Als ich so vor dem Slytherin Jungen stand, ich kannte nicht mal seinen Namen, aber er meinen offenbar., bemerkte ich, dass wir Besuch bekamen. Kate erschien und fpr einen Moment blieb mein Herz stehen. Das war ein durchaus unangenehmer Moment sie so nah hier zu haben. Früher waren wir eng befreundet, als Kinde.r Ich erinnere mich noch an viele schöne Tage zusammen bis alles aus den Fugen geraten ist.
Ich dachte an sie und Lyle dann an Lyle und atmete innerlich einmal tief durch. lyle und ich waren eigentlich Freunde, aber es ist war strange, vor allem seit dieser Entführungssache. Ich war wochenlang miesgelaunt, weil ich es geahnt hatte, doch nichts gegen getan habe. Tja und dann war es zu spät. Mir war durchaus klar, wer von den damaligen Schülern dabei war, nur, dass diese nun irgendwo im Minsiterium rumhausten und ihre Loorberen einsammelten.
Ich sah Kate nicht lange an, ich hatte die dumme Angewohnheit Menschen zu mustern und  tat es auch hier, dann blickte ich wieder zu dem Slytherin Jungen, wieder mit einem amüsierten Lächeln. Er würde es nicht wagen mich anzugreifen, tja zu irgendetwas war mein Nachname ja gut.
"Ach was ? Seid ihr etwa ein Dreamteam oder was ?", lachte der Junge, doch sein Lachen wurde schon unsicher, nahc meiner Drohung an die Mädchen, die nicht mehr genau wussten wo sie herkamen.

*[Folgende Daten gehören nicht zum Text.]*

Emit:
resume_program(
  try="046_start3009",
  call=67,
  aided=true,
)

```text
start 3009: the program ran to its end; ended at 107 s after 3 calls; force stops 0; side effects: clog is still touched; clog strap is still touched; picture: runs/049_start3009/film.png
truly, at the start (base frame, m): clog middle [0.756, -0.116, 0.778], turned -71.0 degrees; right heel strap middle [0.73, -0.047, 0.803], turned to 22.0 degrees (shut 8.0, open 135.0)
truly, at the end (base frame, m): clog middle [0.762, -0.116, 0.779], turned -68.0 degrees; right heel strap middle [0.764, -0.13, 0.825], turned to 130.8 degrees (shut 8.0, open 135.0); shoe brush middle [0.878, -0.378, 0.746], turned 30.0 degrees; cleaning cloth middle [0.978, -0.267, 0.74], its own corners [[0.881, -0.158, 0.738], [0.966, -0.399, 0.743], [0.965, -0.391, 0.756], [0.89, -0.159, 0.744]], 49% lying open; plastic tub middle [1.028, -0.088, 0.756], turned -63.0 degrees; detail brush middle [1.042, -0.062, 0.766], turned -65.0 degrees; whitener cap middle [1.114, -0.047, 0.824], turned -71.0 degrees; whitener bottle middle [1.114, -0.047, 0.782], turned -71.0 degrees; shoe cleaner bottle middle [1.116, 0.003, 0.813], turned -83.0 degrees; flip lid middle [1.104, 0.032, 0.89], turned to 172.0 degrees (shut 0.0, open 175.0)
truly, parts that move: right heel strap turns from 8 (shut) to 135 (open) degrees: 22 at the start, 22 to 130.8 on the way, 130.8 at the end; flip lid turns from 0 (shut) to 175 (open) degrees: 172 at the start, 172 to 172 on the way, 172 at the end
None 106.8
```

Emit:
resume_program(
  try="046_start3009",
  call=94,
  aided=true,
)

Ja der Lord war mal bei uns zuhause, aber ich habe ihn nie gesprochen noch gesehen, er würde wohl sofort durchschauen, was meine Gedanken waren und dann hätte ich nicht mal den Familiencodex sprechen können, schon hätte der grüne Blitz mich getroffen.
"Gib das Tagebuch, du kannst es eh nicht lesen, dazu muss man nämlich intelligent sein", sagte ich und blickte ihn herrausfordernd an.
"Ach was", sagte er und zeigte das tagebuch: "Holt es euch doch, wenn ihr so mutig seid", forderte er.
Ich grinste : "Das würde ich nicht zweimal sagen", meinte ich mit lockerem Mundwerk und wies Kate an, noch nichts zu tun mit einer kurzen Handbewegung.
"Holt. Es. Euch. Doch", wiederholte er und betonte dabei jedes Wort.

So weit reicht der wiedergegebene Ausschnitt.